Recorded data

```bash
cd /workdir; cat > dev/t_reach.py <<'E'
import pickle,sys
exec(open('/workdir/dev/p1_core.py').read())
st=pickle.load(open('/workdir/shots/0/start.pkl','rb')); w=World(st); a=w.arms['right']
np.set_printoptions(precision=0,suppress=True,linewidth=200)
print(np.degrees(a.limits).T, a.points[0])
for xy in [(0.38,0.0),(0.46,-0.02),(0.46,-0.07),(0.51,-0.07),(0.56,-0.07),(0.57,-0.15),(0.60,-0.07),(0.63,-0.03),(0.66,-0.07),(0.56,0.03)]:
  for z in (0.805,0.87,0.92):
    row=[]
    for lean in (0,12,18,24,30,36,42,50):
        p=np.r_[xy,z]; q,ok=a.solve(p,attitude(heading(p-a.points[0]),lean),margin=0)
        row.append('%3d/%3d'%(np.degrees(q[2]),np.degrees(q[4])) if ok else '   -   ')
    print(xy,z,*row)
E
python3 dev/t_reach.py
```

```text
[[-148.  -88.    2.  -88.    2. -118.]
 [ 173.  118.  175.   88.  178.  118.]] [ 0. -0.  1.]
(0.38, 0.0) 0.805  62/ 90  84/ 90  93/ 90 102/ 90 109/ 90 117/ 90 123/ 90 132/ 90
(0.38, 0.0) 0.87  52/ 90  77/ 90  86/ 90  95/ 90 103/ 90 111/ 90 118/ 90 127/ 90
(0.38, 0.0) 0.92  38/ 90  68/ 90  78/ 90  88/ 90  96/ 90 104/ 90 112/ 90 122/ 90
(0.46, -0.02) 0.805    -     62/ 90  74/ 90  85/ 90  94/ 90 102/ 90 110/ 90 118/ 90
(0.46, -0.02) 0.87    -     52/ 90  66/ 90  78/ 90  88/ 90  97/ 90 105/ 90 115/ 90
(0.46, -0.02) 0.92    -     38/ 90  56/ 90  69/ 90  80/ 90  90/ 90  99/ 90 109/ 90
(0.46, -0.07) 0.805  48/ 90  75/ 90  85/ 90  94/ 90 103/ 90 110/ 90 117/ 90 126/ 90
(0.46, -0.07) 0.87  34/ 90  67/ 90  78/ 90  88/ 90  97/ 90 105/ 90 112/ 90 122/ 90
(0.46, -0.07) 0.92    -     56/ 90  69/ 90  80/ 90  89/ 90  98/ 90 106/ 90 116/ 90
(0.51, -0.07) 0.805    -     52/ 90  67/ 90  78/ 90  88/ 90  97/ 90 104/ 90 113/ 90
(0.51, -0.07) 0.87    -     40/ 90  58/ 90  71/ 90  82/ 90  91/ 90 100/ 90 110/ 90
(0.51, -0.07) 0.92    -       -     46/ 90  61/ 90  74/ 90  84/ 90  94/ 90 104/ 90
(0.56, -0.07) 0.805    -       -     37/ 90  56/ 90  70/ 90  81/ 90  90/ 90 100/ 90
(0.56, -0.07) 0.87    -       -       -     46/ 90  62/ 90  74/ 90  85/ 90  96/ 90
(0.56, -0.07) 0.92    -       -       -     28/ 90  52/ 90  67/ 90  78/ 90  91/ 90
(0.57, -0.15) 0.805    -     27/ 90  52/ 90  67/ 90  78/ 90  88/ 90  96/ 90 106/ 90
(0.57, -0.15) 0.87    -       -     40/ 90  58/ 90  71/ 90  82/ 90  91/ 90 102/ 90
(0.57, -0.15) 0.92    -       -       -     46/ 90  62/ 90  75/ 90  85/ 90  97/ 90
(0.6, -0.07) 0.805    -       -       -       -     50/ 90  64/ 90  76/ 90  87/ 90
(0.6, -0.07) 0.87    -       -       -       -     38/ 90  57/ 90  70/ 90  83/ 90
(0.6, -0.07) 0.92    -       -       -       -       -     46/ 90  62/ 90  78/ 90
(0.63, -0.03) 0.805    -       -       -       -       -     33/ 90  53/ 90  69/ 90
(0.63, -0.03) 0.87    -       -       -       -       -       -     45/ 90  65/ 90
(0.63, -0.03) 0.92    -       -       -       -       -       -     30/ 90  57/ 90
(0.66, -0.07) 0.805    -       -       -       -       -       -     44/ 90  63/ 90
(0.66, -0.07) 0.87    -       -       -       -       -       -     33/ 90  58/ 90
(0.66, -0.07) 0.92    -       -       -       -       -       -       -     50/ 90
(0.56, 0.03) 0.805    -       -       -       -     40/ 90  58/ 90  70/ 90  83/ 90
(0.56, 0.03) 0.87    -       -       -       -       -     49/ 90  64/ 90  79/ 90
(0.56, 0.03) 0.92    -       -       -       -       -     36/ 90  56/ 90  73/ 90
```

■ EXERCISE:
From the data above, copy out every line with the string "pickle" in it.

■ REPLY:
import pickle,sys
st=pickle.load(open('/workdir/shots/0/start.pkl','rb')); w=World(st); a=w.arms['right']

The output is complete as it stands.